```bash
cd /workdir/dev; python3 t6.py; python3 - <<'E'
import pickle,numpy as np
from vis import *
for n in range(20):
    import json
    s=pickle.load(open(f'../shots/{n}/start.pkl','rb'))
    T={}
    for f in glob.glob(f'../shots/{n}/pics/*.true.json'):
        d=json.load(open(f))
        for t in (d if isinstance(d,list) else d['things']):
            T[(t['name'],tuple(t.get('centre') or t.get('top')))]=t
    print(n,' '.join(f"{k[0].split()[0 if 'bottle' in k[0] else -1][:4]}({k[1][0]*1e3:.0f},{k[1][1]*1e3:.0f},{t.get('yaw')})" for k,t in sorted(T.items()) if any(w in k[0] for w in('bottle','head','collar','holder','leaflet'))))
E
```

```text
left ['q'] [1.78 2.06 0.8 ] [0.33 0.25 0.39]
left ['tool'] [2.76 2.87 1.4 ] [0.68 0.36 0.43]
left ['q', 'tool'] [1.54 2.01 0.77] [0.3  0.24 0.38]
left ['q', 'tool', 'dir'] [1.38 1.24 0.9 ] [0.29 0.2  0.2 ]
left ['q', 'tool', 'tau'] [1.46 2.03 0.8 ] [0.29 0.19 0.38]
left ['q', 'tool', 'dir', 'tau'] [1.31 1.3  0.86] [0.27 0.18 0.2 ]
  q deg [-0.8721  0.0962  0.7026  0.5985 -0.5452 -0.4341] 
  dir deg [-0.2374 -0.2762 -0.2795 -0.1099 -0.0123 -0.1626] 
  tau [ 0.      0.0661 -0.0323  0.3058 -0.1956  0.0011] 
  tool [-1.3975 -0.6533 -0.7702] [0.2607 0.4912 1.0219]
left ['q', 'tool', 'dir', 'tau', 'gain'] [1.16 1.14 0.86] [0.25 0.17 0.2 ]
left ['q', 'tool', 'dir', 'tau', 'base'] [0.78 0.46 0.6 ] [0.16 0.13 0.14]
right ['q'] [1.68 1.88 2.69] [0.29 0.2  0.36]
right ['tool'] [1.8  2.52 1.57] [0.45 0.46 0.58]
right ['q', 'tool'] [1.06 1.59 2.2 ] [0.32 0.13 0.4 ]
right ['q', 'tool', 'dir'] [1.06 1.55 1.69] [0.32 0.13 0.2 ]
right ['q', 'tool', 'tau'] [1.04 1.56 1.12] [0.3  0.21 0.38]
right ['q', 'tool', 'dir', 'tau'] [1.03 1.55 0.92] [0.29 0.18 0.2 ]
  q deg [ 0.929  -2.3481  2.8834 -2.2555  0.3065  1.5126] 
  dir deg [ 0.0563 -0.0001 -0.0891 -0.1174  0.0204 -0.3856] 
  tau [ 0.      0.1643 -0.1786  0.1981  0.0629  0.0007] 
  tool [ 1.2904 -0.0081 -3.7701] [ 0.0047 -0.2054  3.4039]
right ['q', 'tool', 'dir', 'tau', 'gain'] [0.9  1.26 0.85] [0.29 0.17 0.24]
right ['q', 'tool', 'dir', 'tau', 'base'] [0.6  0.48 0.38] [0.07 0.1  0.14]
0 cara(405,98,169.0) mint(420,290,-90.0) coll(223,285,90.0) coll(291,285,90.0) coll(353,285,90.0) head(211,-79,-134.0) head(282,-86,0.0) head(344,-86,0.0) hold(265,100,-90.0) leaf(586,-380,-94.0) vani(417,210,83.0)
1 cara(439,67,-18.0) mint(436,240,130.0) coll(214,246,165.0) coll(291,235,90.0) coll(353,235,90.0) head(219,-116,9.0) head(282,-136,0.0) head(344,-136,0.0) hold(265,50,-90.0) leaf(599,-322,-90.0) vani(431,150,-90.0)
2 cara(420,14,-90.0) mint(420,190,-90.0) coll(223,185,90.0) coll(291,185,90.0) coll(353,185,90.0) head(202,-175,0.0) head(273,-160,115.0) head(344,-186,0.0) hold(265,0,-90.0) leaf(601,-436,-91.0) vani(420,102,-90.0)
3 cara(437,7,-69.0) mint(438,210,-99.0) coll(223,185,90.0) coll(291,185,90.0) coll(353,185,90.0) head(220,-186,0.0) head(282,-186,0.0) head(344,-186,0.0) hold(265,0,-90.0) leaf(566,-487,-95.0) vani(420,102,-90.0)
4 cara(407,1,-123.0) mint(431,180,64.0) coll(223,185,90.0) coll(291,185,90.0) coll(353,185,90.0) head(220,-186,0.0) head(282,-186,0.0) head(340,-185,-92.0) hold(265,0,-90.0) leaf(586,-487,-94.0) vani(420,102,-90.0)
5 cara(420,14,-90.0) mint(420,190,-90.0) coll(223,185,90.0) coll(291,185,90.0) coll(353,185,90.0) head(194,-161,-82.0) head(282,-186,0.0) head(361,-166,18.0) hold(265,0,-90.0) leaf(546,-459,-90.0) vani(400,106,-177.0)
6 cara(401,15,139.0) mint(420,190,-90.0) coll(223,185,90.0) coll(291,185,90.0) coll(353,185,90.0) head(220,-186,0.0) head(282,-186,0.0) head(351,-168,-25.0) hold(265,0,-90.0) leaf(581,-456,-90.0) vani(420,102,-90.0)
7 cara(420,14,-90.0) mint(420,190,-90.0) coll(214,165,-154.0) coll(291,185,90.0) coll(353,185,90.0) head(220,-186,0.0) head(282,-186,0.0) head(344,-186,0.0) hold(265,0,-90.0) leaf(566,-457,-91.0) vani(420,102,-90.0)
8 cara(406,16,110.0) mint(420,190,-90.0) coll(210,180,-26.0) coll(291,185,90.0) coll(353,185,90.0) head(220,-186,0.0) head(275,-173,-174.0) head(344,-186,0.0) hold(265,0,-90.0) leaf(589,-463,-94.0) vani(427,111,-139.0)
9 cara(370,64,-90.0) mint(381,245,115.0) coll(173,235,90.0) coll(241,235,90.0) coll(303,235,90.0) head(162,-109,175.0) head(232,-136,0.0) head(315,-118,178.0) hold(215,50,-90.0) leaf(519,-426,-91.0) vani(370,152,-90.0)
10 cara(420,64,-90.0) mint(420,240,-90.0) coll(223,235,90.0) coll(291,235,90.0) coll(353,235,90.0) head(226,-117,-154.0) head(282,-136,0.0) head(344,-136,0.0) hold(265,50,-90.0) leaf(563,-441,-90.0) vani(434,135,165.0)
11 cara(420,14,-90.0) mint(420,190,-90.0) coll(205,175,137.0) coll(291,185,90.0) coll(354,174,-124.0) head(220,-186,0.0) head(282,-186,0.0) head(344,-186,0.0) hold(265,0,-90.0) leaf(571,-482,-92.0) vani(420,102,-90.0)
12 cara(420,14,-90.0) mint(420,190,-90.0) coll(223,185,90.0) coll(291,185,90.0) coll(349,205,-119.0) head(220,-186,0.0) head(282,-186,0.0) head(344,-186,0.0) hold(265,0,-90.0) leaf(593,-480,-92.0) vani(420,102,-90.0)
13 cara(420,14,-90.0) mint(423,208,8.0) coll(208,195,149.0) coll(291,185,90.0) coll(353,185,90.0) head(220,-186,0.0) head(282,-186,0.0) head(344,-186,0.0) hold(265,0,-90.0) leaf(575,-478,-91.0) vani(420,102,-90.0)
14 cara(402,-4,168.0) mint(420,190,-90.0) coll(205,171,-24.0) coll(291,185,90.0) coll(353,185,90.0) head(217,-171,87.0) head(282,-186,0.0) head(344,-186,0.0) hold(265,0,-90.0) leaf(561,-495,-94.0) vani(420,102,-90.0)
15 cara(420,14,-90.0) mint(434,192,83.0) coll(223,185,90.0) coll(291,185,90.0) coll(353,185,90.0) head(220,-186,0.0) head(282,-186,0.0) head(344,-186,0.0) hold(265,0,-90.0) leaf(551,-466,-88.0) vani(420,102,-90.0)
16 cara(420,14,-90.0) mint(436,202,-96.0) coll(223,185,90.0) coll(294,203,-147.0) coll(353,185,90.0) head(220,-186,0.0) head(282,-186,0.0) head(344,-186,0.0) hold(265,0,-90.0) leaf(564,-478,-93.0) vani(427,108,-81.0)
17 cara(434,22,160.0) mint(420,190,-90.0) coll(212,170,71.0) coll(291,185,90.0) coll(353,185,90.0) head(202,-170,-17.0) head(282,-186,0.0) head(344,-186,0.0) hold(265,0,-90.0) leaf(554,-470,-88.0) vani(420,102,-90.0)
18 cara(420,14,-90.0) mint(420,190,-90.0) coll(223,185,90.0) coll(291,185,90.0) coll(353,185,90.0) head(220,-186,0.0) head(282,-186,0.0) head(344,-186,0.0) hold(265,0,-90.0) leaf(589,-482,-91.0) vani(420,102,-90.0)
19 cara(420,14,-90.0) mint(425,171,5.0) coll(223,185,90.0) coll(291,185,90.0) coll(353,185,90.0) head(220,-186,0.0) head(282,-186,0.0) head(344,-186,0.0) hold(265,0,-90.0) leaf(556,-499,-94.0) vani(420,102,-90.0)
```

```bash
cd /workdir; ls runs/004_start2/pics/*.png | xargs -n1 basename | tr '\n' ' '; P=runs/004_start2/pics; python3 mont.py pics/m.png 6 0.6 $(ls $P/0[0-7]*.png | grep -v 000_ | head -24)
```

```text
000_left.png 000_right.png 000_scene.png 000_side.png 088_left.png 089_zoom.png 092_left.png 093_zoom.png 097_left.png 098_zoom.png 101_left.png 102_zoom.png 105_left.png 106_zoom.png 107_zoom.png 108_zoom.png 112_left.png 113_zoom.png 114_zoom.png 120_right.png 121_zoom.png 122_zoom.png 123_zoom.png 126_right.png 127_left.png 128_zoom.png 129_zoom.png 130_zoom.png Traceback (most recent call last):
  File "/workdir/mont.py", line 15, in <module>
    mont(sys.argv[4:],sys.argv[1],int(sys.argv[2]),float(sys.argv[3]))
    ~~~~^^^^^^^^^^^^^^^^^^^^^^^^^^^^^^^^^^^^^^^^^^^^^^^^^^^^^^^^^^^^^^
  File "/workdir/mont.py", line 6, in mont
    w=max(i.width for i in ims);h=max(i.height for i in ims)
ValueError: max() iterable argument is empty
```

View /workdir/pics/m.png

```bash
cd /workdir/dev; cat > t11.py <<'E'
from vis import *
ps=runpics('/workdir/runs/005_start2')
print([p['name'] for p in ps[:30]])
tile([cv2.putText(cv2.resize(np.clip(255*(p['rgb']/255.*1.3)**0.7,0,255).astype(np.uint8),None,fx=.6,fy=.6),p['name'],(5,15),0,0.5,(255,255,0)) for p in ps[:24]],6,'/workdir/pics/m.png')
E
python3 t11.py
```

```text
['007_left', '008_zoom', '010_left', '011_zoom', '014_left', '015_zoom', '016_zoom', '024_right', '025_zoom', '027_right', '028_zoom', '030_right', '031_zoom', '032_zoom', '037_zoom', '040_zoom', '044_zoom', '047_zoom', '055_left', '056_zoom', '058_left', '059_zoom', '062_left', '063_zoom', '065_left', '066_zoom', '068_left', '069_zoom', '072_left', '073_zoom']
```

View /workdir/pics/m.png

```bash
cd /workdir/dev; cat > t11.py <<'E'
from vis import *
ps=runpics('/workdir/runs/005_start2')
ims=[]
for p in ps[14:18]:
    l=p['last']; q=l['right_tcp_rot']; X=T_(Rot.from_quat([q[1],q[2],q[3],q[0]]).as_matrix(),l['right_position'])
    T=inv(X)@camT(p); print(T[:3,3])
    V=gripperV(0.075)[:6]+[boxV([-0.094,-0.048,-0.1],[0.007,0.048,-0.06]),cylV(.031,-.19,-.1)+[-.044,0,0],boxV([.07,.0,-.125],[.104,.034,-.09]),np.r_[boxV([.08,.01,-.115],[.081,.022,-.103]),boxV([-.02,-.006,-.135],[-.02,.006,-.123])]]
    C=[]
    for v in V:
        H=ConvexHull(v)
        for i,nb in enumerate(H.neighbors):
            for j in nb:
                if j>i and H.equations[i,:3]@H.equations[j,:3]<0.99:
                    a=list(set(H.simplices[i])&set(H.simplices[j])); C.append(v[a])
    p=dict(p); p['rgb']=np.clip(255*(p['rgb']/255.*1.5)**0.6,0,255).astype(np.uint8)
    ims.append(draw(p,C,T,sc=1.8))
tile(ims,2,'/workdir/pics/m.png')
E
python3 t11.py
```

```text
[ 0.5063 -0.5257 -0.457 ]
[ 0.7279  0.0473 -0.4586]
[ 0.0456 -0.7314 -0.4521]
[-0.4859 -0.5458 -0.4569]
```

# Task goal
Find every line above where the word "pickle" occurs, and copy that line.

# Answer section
import pickle,numpy as np
    s=pickle.load(open(f'../shots/{n}/start.pkl','rb'))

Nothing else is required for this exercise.